Marbaniang was a member of the All India Catholic Union (AICU). He was a vice-president during the tenure of Chhotebhai Noronha as president of the union (1990–1994), and in 1990 accompanied Chhotebhai in a meeting of minority leaders with prime minister Vishwanath Pratap Singh.
Marbaniang served as President of the AICU from 1994 to 1996, being succeeded by Norbert D'Souza.
In May 1995 Marbaniang promised to take up the question of introducing a Christian Marriage Bill in parliament. The purpose was to eliminate injustices in laws related to divorce and adoption by Christians.

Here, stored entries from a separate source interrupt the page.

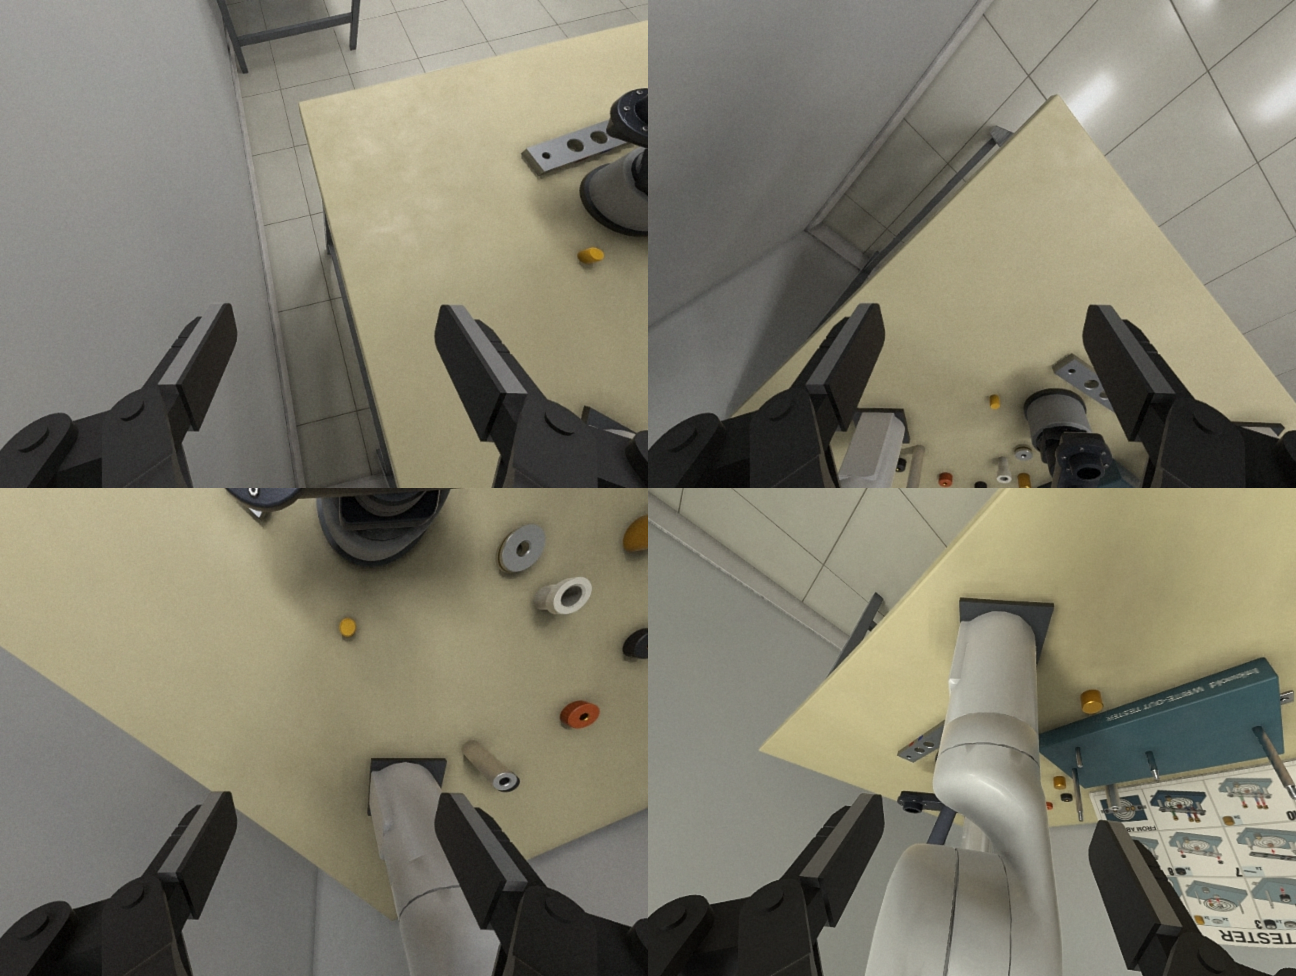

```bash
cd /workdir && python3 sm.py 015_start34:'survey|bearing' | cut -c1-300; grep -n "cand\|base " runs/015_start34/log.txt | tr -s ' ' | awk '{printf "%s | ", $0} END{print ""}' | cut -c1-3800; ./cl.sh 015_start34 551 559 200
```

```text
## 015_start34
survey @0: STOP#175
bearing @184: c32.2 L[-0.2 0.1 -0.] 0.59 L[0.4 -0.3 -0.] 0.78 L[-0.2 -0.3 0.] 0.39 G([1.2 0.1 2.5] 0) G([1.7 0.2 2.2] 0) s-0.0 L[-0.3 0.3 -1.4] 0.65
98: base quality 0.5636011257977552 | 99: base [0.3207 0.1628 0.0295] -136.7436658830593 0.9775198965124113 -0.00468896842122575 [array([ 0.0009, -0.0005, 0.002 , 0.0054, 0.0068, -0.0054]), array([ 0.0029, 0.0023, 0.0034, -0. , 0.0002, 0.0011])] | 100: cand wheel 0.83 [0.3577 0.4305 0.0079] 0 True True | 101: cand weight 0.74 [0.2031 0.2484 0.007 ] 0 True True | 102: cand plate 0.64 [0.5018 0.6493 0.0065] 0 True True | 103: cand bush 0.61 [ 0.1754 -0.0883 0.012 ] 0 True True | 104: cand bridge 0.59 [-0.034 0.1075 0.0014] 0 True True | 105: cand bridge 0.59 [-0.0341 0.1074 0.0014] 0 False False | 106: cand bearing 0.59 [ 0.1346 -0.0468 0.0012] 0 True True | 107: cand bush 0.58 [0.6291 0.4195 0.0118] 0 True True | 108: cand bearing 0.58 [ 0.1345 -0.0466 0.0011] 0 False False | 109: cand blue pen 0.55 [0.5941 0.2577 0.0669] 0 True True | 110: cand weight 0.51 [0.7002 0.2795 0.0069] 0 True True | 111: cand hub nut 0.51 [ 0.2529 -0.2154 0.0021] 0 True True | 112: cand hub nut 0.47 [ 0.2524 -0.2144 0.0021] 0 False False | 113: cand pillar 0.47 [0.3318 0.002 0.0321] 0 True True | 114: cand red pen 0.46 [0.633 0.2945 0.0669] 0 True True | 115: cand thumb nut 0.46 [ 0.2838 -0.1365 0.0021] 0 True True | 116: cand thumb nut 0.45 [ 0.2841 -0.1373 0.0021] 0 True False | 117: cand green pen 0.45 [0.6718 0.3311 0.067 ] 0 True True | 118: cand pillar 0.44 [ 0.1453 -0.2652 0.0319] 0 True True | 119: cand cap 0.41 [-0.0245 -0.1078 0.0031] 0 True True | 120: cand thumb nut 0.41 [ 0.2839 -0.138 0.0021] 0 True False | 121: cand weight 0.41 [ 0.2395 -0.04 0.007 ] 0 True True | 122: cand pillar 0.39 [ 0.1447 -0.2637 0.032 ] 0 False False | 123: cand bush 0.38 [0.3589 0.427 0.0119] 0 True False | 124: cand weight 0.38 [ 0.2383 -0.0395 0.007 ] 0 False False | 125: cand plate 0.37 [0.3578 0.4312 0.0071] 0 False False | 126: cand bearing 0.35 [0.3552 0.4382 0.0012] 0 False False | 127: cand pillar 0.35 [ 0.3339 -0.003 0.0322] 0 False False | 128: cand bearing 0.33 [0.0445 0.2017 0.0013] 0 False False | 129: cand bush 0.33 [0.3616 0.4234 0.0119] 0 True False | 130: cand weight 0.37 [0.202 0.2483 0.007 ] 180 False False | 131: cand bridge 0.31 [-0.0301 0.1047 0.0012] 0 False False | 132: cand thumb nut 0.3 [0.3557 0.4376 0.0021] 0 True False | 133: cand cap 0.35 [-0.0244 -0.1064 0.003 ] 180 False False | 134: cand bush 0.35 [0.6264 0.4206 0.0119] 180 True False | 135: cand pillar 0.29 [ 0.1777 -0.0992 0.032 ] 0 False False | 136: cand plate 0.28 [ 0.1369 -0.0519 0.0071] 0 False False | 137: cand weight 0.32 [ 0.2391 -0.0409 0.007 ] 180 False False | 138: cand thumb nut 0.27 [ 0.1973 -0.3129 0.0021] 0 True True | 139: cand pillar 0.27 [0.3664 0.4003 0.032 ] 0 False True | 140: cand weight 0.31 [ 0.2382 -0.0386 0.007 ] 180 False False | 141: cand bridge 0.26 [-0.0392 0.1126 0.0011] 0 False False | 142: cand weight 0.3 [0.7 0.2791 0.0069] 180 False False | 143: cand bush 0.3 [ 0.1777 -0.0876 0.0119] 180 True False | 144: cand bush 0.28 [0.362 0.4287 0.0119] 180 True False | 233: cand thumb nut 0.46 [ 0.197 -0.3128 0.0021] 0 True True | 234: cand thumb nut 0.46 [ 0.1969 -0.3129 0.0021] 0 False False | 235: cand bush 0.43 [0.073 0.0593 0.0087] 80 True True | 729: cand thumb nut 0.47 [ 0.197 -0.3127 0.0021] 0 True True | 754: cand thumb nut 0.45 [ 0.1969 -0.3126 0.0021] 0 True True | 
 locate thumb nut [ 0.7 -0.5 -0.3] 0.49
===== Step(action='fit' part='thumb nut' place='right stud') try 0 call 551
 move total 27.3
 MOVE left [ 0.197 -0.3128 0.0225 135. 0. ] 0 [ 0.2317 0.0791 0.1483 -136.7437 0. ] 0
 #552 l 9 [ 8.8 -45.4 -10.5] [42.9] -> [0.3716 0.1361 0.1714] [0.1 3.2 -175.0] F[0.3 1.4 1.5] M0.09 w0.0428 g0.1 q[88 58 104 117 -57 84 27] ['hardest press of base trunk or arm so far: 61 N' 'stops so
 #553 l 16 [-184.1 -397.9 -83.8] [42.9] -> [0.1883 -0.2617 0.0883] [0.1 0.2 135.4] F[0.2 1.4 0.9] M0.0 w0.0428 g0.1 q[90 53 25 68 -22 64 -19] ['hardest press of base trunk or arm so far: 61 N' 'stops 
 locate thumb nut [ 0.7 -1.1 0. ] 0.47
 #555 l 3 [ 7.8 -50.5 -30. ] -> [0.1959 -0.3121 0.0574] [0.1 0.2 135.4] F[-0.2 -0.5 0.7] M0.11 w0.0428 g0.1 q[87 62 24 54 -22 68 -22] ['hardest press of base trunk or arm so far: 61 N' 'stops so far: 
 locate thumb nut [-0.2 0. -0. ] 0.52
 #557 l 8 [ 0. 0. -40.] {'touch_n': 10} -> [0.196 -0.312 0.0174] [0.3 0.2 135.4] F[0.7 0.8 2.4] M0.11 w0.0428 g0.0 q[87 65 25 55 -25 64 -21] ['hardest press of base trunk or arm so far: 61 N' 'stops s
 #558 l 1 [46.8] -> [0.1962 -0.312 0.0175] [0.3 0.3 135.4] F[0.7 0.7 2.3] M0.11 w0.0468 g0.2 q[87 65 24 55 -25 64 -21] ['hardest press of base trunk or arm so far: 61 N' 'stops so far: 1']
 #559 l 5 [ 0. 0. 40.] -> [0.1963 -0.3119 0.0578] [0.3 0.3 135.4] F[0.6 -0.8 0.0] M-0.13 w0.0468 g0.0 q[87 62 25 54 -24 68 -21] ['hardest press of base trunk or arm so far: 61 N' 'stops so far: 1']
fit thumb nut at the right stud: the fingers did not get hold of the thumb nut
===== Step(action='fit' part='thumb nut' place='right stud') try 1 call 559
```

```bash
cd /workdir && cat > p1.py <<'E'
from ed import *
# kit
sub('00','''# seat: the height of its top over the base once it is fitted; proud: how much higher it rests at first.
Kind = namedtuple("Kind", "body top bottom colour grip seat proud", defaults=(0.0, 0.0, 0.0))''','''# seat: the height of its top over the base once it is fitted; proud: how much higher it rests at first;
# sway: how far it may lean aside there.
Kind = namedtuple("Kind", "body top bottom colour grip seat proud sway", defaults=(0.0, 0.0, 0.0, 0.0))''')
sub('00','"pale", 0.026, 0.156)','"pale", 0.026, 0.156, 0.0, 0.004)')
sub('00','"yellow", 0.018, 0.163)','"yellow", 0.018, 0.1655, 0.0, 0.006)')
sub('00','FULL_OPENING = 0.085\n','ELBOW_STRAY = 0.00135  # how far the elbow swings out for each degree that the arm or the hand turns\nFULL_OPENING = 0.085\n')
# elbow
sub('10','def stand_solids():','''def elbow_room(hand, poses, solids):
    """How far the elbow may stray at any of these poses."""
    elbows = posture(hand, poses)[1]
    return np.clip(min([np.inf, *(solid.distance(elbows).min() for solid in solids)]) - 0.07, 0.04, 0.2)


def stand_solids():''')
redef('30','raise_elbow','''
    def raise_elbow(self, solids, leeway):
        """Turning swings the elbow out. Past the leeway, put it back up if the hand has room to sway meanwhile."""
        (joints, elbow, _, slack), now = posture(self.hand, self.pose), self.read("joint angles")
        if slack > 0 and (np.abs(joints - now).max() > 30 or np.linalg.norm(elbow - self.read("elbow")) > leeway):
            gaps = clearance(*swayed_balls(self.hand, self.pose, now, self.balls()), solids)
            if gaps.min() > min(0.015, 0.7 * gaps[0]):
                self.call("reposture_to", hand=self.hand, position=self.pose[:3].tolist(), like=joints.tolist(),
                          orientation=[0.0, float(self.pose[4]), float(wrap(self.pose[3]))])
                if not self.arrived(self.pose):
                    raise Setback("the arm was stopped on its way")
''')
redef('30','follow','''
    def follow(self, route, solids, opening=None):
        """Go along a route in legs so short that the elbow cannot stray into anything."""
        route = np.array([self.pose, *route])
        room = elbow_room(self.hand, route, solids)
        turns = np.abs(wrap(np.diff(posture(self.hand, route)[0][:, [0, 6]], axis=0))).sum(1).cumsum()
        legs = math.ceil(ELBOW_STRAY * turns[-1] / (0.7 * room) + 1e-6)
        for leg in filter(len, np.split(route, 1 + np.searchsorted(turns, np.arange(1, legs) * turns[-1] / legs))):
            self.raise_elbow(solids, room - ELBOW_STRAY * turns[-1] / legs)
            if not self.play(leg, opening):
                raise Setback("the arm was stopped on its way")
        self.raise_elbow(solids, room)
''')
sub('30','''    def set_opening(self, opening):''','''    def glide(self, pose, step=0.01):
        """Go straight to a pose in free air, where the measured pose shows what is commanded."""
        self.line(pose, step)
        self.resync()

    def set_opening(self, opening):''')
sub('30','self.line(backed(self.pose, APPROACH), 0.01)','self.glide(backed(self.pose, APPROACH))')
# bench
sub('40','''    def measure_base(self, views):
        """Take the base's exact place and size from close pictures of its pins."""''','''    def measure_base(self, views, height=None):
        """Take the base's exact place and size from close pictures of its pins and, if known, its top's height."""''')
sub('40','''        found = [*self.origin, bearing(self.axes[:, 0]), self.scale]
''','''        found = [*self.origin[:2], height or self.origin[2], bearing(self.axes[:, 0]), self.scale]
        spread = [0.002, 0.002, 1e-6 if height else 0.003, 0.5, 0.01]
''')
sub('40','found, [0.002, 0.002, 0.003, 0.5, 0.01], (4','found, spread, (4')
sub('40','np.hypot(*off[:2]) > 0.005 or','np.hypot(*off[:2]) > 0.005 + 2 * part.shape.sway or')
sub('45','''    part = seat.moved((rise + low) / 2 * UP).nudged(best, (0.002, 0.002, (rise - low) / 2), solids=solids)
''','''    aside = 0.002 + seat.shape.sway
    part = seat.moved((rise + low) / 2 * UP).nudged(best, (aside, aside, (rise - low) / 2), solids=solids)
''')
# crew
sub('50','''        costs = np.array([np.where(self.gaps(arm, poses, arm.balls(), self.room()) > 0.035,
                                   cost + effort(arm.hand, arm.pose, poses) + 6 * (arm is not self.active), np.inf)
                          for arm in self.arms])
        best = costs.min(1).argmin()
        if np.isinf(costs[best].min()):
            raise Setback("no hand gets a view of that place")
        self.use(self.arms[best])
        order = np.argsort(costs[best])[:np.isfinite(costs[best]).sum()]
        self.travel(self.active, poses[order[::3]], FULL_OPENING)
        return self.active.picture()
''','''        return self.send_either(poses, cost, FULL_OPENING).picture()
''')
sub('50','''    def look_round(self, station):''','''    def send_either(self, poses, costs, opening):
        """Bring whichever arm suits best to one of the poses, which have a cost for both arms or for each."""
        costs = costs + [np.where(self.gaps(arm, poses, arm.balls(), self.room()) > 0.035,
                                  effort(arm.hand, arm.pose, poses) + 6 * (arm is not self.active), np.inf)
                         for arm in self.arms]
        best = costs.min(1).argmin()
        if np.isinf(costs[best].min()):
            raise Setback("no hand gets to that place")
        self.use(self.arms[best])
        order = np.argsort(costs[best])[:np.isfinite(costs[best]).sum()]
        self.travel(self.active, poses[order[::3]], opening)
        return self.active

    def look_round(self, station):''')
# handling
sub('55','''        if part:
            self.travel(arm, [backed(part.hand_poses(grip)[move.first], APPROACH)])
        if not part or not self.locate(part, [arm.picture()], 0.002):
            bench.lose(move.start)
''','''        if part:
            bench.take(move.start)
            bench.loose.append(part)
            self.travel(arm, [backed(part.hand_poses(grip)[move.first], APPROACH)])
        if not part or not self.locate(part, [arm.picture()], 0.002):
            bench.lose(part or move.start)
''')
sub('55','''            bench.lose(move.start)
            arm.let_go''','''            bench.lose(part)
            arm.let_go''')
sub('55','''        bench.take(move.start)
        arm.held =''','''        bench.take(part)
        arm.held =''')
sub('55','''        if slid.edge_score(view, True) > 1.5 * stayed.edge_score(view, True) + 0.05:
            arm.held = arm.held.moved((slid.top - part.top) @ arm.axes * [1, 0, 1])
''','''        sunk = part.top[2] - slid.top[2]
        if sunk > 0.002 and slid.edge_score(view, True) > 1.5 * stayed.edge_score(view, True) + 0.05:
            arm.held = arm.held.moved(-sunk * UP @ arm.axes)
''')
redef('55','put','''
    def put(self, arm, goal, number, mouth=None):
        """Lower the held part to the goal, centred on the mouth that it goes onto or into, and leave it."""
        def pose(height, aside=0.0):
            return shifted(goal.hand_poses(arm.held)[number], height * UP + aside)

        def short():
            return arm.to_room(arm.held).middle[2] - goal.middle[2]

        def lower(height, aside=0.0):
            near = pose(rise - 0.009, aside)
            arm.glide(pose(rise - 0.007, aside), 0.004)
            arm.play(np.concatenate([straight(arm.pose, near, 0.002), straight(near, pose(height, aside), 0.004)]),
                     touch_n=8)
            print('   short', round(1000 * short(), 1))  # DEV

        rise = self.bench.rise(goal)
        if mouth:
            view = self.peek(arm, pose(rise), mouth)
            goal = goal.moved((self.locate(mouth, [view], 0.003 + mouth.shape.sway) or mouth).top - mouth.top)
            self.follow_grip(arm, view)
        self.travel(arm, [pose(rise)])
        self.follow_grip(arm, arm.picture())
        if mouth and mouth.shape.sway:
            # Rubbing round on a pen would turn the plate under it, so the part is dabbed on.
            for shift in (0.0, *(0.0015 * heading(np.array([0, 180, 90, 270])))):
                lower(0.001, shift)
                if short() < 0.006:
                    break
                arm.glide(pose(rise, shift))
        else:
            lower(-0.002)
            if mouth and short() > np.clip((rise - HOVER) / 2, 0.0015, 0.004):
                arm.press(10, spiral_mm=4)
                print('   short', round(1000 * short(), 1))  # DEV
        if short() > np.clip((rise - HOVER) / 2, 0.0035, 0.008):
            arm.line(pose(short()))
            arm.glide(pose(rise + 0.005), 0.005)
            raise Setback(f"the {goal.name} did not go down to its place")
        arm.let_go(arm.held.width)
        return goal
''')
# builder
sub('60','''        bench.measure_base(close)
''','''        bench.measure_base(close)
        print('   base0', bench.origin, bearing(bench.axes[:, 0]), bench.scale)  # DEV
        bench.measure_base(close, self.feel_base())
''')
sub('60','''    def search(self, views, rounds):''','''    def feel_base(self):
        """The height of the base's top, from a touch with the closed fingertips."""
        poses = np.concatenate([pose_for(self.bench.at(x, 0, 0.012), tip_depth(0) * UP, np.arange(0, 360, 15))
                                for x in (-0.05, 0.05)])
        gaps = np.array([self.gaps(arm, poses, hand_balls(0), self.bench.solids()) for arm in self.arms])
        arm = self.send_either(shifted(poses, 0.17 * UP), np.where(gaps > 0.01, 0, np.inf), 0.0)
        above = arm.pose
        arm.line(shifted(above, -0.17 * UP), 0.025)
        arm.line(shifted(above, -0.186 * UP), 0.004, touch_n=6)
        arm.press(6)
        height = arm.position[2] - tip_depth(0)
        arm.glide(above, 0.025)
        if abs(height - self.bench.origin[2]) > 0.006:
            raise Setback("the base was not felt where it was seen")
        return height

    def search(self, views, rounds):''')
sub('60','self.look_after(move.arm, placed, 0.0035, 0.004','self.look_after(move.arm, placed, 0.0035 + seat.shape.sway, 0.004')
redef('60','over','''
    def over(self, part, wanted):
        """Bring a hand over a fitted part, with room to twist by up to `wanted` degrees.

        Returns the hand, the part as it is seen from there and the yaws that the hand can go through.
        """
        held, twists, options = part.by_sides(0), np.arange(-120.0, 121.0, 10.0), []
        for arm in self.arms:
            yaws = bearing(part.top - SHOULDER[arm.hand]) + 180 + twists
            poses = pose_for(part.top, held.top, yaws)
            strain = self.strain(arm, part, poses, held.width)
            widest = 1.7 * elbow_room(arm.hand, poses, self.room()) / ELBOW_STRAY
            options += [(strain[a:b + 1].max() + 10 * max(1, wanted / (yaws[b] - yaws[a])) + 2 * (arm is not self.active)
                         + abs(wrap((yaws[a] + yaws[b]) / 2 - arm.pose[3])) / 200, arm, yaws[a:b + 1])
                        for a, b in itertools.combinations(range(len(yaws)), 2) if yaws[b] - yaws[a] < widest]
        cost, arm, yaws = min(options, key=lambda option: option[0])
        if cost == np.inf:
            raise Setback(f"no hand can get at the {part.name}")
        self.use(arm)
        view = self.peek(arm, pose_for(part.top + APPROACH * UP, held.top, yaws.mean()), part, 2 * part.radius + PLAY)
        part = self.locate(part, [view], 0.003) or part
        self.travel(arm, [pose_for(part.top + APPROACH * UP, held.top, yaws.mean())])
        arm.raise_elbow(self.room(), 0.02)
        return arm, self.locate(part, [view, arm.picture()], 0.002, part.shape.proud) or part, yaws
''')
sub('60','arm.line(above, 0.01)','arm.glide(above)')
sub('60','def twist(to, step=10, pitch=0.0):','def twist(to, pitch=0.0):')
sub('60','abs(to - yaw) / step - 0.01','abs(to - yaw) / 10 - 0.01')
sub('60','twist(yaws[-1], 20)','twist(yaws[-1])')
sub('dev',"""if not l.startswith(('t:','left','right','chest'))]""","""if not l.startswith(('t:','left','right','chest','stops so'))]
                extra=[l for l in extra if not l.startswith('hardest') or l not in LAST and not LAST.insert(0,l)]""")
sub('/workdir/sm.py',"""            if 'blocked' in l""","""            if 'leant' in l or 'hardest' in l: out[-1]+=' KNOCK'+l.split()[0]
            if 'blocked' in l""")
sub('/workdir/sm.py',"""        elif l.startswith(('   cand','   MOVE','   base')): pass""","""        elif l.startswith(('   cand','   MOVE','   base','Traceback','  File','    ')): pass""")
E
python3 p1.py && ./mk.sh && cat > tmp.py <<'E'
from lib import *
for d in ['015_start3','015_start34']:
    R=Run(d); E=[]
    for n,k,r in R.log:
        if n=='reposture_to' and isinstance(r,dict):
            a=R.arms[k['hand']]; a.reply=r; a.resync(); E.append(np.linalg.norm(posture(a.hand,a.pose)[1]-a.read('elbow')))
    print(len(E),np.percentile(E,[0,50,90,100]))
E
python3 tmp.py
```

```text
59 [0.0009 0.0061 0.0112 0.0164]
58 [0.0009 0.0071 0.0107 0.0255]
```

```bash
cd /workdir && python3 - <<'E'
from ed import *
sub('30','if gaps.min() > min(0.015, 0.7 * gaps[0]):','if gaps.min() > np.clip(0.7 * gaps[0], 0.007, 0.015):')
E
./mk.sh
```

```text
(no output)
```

In March 1996 the government failed to pass a bill that would extend special statutory benefits to Christians of Dalit origin. Marbaniang had met the prime minister at least ten times and asked repeatedly for the introduction of the Dalit bill. It was withdrawn on a procedural technicality.
Marbaniang said the Congress party would have to pay "a heavy price for ignoring the four-decade-old Christian demand" in upcoming general elections.
Marbaniang left the party, giving the "dictatorial attitude" of its leadership as his reason.

== Education ==

Peter G Marbaniang was educated at Guwahati University, where he received his M.A and LL.B.

== Interests ==
Marbaniang served as President of the Meghalaya Table Tennis Association and Meghalaya Volleyball Association.

==Legacy==

Peter G. Marbaniang died in Shillong on 29 September 1997 at the age of 58.
He was a member of the Meghalaya Legislative Assembly and Minister of Social Welfare in the State Government at the time of his death.
His wife, Q.E. Lyngdoh, died on 20 January 2010 at the age of 71, leaving behind nine children and 19 grandchildren.
His son, Robert G. Lyngdoh, was twice elected to the Meghalaya Legislative Assembly and served as Home Minister in the State Government .
His daughter, Ampareen Lyngdoh, is a member of the Meghalaya Legislative Assembly who was a Cabinet Minister in the Government of Meghalaya.